The structure of tickets page will be something like:

Screenshot 2024-10-25 at 11 04 54 PM

Except ticket playground, everything should be straightforward. By ticket playground I mean the area where the stakeholders can do some action. There can be cases where the playground can be empty as well. For example, in case of 'edit person tickets', for WRT members, the playground will have the form to make the change and the changes requested, while if the requester opens the ticket page, they won't have any playground so that area will be empty.

User journey:

  1. User requests for editing their profile details using contact form
  2. In the backend, along with sending the usual email, a ticket will also be created.
  3. In the mail that is sent, we will have a line like "you can edit the details using this link" and the link will be of the ticket page.
  4. In the ticket page, the playground for WRT will be having two components: first component to show what are the changes requested, and second component to show the form where they can make the change there itself.
  5. Once the WRT makes the change, the ticket will get closed.

(Passively, whenever some action is made in tickets, a log entry will also be created)

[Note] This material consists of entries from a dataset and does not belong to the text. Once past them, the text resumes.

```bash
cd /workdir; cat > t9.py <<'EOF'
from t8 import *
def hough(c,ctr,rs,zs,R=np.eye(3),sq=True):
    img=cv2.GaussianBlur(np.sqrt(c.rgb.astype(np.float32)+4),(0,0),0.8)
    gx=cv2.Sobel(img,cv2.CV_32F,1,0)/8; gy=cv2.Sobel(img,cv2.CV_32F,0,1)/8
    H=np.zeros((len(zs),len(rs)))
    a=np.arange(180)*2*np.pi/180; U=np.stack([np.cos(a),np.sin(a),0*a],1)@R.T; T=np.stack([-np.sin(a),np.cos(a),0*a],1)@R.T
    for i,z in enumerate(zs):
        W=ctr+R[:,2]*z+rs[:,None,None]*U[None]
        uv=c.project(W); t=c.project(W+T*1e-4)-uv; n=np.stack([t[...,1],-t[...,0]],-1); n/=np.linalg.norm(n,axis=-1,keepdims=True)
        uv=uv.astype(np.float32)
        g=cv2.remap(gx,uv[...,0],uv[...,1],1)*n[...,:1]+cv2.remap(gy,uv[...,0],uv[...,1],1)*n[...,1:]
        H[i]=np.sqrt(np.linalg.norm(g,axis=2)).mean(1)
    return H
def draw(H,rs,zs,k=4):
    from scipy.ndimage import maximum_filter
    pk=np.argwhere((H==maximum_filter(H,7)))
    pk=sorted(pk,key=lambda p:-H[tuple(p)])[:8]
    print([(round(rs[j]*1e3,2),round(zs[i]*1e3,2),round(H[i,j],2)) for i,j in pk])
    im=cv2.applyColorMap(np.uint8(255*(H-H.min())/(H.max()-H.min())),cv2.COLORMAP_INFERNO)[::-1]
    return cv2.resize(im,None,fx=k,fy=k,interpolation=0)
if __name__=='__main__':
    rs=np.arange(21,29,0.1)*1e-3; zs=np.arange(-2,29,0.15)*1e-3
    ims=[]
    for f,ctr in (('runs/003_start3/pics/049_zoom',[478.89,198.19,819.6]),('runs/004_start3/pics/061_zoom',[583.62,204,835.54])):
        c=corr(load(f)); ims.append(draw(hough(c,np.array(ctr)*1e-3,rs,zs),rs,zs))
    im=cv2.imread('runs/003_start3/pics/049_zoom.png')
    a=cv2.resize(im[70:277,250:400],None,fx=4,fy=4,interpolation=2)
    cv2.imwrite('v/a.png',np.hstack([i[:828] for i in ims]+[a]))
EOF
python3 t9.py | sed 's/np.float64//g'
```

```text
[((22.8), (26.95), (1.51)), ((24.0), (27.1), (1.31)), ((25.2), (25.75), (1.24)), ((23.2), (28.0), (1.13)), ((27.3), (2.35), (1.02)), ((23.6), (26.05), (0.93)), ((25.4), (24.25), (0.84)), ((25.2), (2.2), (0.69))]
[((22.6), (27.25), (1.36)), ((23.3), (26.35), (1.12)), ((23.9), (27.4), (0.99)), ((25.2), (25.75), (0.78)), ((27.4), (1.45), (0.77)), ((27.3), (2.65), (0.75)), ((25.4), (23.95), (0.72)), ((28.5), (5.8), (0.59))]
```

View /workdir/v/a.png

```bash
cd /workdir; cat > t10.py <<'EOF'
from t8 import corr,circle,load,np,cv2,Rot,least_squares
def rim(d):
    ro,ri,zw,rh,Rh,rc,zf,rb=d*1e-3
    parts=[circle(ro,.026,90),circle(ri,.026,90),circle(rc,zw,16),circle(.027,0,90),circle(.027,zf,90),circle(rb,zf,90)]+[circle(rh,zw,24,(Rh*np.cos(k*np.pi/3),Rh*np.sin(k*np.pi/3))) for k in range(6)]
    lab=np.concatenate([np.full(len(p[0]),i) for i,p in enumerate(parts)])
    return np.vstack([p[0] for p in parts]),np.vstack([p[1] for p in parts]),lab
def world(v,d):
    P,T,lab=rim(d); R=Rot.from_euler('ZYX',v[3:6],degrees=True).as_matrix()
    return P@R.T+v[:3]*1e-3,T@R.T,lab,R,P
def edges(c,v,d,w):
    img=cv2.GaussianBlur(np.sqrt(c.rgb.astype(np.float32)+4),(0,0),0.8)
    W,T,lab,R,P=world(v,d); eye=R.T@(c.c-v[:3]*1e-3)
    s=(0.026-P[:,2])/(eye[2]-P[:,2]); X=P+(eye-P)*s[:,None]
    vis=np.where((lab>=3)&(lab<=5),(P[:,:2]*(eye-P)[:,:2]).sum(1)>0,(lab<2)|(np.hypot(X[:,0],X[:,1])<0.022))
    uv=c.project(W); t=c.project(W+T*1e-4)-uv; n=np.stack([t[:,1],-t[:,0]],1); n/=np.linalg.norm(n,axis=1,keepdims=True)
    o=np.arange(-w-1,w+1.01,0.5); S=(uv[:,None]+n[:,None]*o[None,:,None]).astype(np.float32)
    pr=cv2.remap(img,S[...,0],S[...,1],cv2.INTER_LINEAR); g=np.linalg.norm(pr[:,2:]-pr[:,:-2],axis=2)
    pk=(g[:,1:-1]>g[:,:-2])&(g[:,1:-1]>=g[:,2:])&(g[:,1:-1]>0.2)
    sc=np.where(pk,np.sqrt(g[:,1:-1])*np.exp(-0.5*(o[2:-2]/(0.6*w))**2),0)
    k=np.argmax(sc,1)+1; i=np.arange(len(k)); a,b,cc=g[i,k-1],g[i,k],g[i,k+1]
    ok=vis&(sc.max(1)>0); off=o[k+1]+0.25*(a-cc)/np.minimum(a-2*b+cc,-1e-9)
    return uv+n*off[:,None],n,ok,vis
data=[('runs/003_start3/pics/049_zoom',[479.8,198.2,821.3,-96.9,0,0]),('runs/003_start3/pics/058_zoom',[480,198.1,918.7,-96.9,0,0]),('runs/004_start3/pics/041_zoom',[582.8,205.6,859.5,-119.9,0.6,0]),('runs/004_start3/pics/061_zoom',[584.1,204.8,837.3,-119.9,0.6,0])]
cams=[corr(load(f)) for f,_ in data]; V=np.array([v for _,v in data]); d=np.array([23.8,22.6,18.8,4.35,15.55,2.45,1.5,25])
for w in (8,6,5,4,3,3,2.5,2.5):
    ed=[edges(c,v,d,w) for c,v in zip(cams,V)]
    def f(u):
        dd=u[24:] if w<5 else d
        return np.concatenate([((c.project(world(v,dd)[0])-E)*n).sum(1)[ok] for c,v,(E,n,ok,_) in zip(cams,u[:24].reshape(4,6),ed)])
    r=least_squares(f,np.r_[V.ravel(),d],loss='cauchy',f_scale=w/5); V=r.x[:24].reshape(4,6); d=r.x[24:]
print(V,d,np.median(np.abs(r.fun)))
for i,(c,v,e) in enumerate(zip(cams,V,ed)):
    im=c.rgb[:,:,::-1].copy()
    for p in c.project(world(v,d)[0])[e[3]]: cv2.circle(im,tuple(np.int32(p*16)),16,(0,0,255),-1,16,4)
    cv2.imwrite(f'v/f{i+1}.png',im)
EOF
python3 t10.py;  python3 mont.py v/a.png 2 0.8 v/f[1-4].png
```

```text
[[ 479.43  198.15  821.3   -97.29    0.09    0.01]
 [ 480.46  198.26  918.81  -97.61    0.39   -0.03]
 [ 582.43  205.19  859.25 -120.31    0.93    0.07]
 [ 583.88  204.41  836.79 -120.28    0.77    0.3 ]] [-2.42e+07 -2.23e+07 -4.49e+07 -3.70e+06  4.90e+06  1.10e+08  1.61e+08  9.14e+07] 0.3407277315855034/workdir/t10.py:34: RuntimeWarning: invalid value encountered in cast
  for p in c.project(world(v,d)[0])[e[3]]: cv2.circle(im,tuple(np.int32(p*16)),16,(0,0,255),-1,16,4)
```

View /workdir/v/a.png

There are many more features that is related to tickets which are not covered in phase 1, some of them are:

  1. When a ticket is created, "ticket created" email will be sent, similarly "ticket closed" email will be sent when query is resolved.
  2. A listing page will be there where WRT can see open tickets. Similarly users will also have a page where they can see their tickets.
  3. Currently the ticket page has the contact form, but it will be replaced with proper one-button click actions making it more comfortable for WRT.
  4. There will be option to add new stakeholders and maybe even remove stakeholders.